If you compile against a binary that has already been retroweaved it does not work.
e.g. suppose you have a method
public void doSomething(java.lang.StringBuilder);
This is retroweaved to
public void doSomething(java.lang.StringBuffer);
or
public void doSomething(org.jboss.lang.StringBuilder);
If somebody then tries to use that method, it won't compile without
support in the compiler for the knowledge of retroweaving:
doSomething(new java.lang.StringBuilder());
Error: Cannot locate method
Another solution is to only retroweave when you copy the jars to
buiild/output.
This would still mean the javadoc is misleading for people
compiling against the jboss binaries. -
7. Re: How do we start adding jdk 5 based features
adrian.brock Feb 15, 2005 1:49 PM (in response to starksm64)

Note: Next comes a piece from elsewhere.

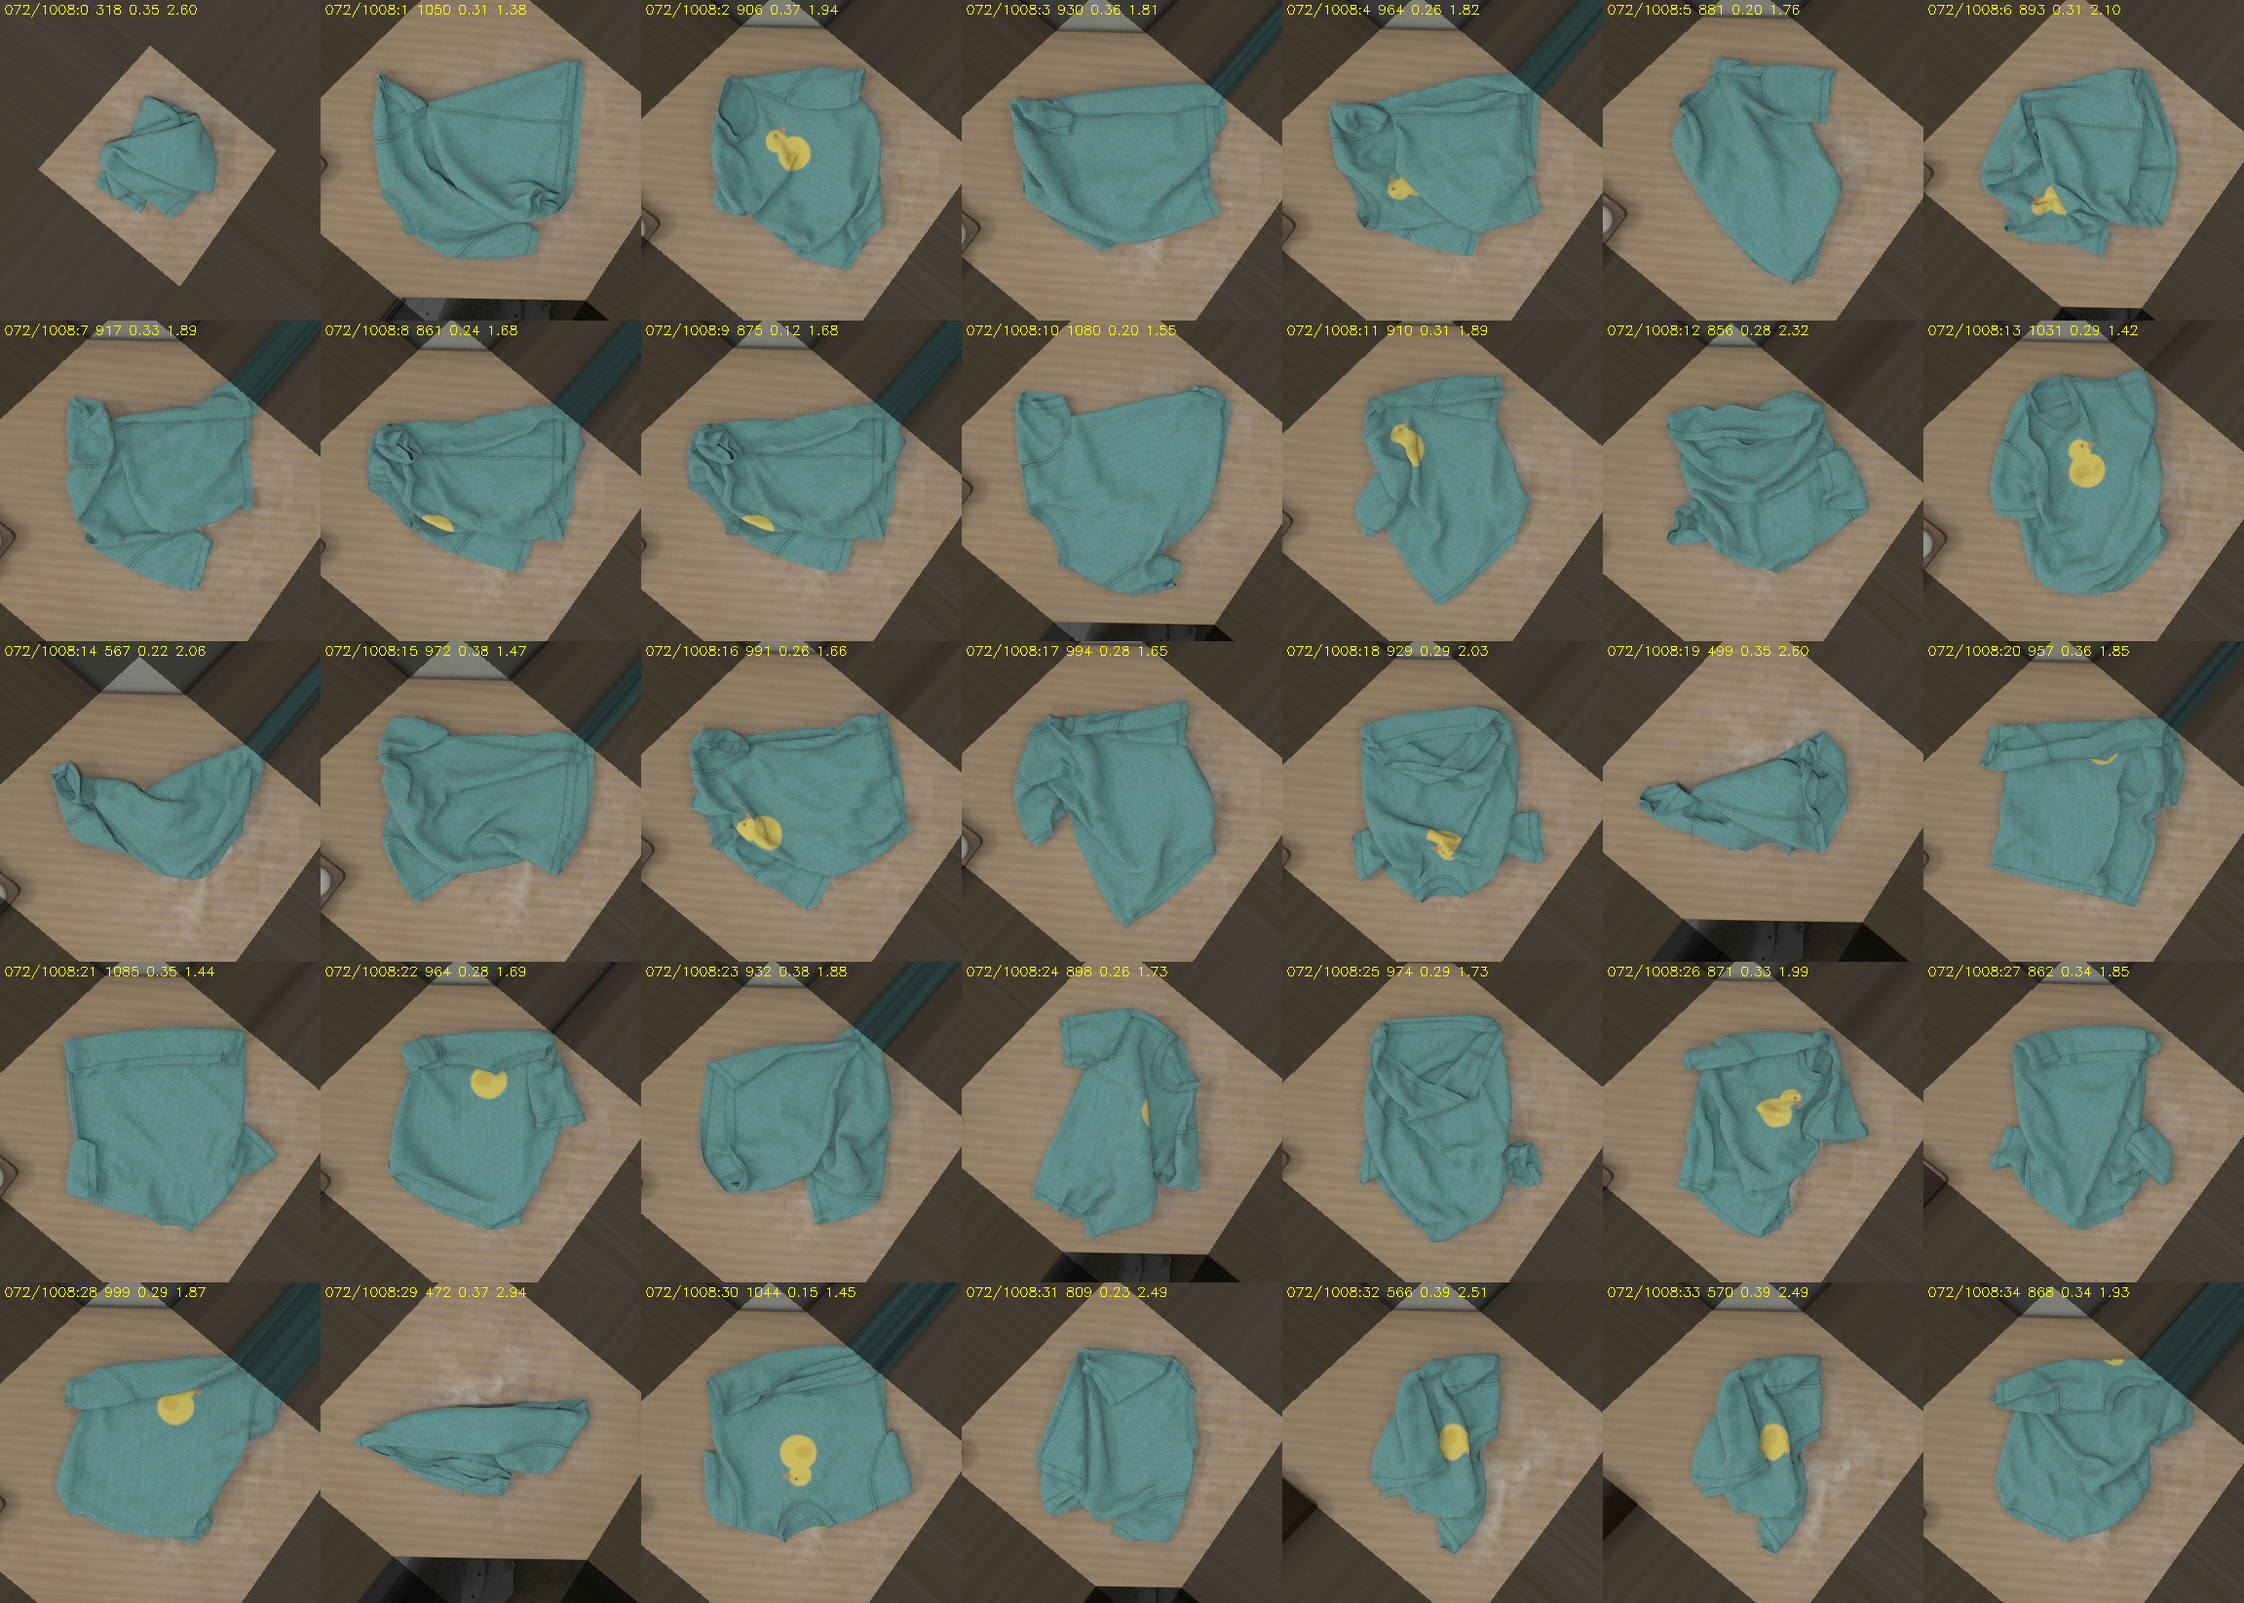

c) It may be much easier, and less error prone, less of a headache, to just require JDK 5 for JBoss 5, aspect library, etc... J2EE 1.5 will require JDK 5.
There are two problems with that solution.
1) Standalone projects need to run on JBoss3/4 and so cannot have JDK5
specific features.
2) For non standalone projects it is not trivial to backport changes. -
8. Re: How do we start adding jdk 5 based features
adrian.brock Feb 15, 2005 1:56 PM (in response to starksm64)Just to clarify, I don't see a problem to require JBoss to be developed with Java5
(source level), only that the binaries produced should run on jdk1.3. -
9. Re: How do we start adding jdk 5 based features
starksm64 Feb 15, 2005 2:56 PM (in response to starksm64)jdk1.3 runtime comatbility is generally too strict in my view as this is an obsolete platform with numerous bugs and limitations. Its a requirement for 3.2.x, but not 4.x. If a module should have portability across all three branches, then perhaps this can be enforced by setting the source.target to 1.3?
Simplying requiring jdk5 for head its runtime is also not an option as you state there has to be some thought to maintence between the 4.x and head branches.
The concurrent backport classes live in the edu.emory.mathcs.backport.java.util namespace. We should update retroweaver to reference those classes when mapping from the jdk5 versions. In terms of avoiding non-usable jdk1.4 features, the retroweaver tool should simply fail to convert those and fail with an error to flag their use.
Only retroweaving on the final build and when explicitly requested seems like what we should do. The overhead of xdoclet has demonstrated that doing excessive traversals through the code is just too time consuming. -
10. Re: How do we start adding jdk 5 based features
adrian.brock Feb 15, 2005 3:57 PM (in response to starksm64)There does need to be some sanity check the developer
or cruise control can perform before the final release, to make
sure the java5 feature is supported by the retroweave.
With the new build, adding a retroweave target should be enough.
This would then work its way through the jars going into the release
and make sure they have weaved and validated for supported features.
Getting cruise control to retroweave and run the testsuite against jdk1.4
should catch errors where developers aren't testing this scenario themselves
(most of them). -
11. Re: How do we start adding jdk 5 based features
starksm64 Feb 15, 2005 4:04 PM (in response to starksm64)Defintely. If retroweave is not run during compilation it must be run as part of the daily compilation via a seperate target to identify backward compatibility problems. It just another compiler to add to jdk matrix runs we have now to identity problem.